The first question Chris Grayling had to field before the House of Lords’ formidable Constitution Committee yesterday looked like an easy toss: would he prefer to be addressed secretary of state or lord chancellor?

Grayling said he was relaxed on the issue.

In the friendliest possible manner, the committee’s chair, Lady Jay, indicated that she was not. So far as the constitution committee was concerned, Grayling is lord chancellor. The reminder was appropriate because potential conflicts between Grayling’s two jobs figured throughout the session.

First up was Lord Pannick, with a series of forensic questions about the lord chancellor’s duty to uphold the rule of law – in this instance as set by the European Court of Human Rights on prisoner voting. Grayling said he could not pre-empt his statement to the House but that he sees ‘a clear distinction between my responsibilities as lord chancellor to uphold the rule of law and my ability as a politician to change the law’.

And, he maintained, there was ‘a clear legal precedent’ for parliamentary sovereignty to supercede European court rulings. Lord Goldsmith, a former attorney general, said he was ‘a bit taken aback’ by that assertion. What message would it send to the rest of Europe?

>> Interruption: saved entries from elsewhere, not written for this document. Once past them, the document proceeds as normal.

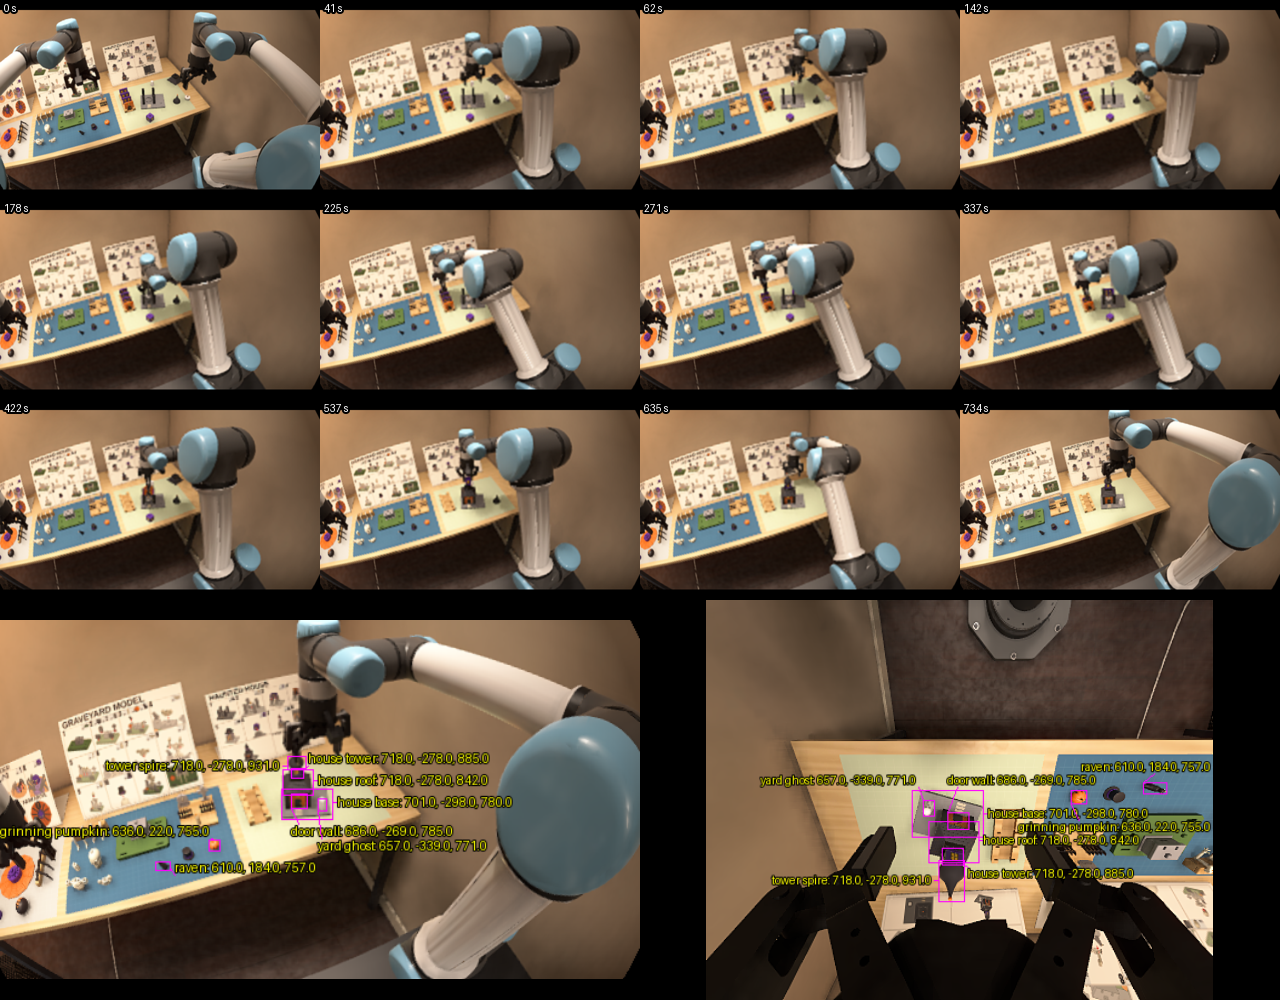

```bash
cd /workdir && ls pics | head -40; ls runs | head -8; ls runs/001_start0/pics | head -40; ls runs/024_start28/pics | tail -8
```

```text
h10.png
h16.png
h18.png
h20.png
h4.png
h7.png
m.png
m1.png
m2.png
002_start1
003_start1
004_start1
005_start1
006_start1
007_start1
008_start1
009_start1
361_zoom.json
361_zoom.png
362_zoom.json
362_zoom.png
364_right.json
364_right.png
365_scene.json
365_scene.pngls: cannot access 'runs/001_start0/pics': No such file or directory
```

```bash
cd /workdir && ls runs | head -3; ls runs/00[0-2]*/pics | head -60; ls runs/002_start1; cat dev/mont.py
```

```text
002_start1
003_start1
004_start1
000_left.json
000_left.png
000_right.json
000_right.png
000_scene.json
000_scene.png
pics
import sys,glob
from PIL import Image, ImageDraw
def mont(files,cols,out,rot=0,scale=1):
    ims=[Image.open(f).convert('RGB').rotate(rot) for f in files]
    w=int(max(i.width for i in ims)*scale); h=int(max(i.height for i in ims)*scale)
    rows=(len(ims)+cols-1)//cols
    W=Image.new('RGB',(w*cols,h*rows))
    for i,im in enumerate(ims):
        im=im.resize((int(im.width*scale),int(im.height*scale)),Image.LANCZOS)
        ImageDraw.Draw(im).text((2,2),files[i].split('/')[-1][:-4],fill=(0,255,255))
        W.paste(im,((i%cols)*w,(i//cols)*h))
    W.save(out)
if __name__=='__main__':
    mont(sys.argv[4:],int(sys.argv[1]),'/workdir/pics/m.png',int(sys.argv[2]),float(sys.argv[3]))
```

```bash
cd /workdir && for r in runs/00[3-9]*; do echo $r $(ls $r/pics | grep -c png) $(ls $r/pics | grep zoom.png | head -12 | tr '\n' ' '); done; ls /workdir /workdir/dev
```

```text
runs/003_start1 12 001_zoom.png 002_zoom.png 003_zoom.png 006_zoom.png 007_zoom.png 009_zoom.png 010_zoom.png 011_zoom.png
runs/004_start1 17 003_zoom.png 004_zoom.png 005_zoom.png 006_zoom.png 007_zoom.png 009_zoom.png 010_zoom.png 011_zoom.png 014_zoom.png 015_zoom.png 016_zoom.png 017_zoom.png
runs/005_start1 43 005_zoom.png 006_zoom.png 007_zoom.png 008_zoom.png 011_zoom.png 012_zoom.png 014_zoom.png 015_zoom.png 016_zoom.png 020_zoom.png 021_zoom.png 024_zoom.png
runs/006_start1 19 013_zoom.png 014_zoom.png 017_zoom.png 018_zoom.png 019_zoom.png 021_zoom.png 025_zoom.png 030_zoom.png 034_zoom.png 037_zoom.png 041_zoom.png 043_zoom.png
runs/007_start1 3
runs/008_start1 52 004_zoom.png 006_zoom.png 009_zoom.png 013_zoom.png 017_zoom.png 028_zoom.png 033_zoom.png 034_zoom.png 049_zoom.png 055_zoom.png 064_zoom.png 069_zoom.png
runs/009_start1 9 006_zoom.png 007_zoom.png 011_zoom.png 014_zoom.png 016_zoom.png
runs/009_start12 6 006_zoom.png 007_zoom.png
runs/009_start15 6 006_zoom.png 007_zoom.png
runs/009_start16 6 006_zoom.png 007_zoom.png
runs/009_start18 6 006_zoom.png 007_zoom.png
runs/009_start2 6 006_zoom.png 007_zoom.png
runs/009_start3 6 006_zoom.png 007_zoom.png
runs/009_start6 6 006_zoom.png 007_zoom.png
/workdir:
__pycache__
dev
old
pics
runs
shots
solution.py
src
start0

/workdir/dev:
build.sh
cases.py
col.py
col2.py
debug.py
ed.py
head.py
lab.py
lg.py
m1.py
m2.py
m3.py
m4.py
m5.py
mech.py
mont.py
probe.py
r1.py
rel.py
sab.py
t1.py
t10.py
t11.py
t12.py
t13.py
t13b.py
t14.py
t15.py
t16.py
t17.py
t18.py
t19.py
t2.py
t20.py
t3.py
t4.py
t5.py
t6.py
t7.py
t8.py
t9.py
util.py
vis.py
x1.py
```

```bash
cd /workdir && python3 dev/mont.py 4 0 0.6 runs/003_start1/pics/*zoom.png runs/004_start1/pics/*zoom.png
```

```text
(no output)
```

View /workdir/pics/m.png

‘It’s not a question of message it’s a question of law. The legal position is that parliament has the right to exercise sovereignty,’ the lord chancellor said, referring several times to a 1999 judgment by Lord Hoffmann.

‘I don’t agree that is the legal position,’ Goldsmith retorted – but the committee agreed to let the matter rest.

We turned to the matter of judges’ pensions, a matter on which Lord Macdonald of River Glaven had to declare a small interest. Grayling’s line was exempting the judges from the national belt-tightening would be unfair – on the judges. ‘To make judges stand out exceptions… would make them the target of public hostility,’ he said.

It would be similarly unfair to burden the lord chief justice and his successors with a statutory duty to create a more diverse judiciary. Progress in that direction, said Lord Powell of Bayswater, is going at the ‘pace of a pregnant snail’.

While Grayling twice suggested that some ‘rocket boosters’ would be a good idea, ‘I think we have too much law in this country and my instinct is not to legislate unless you have to.’ Rather than fixed percentages, he would be happy with ‘continuous… year-on-year improvement’.

Finally, Lady Wheatcroft, who as a former journalist knows a bit about the subject, asked what could be done to cut the quantity of alcohol consumed by Old Bailey judges over lunch.

Grayling confessed that ‘from personal experience, I know if I have a drink at lunchtime I fall asleep. If I were a judge I would think very carefully about drinking at lunchtimes’. However, he added ‘I might struggle to impose that kind of culture change on the judges’.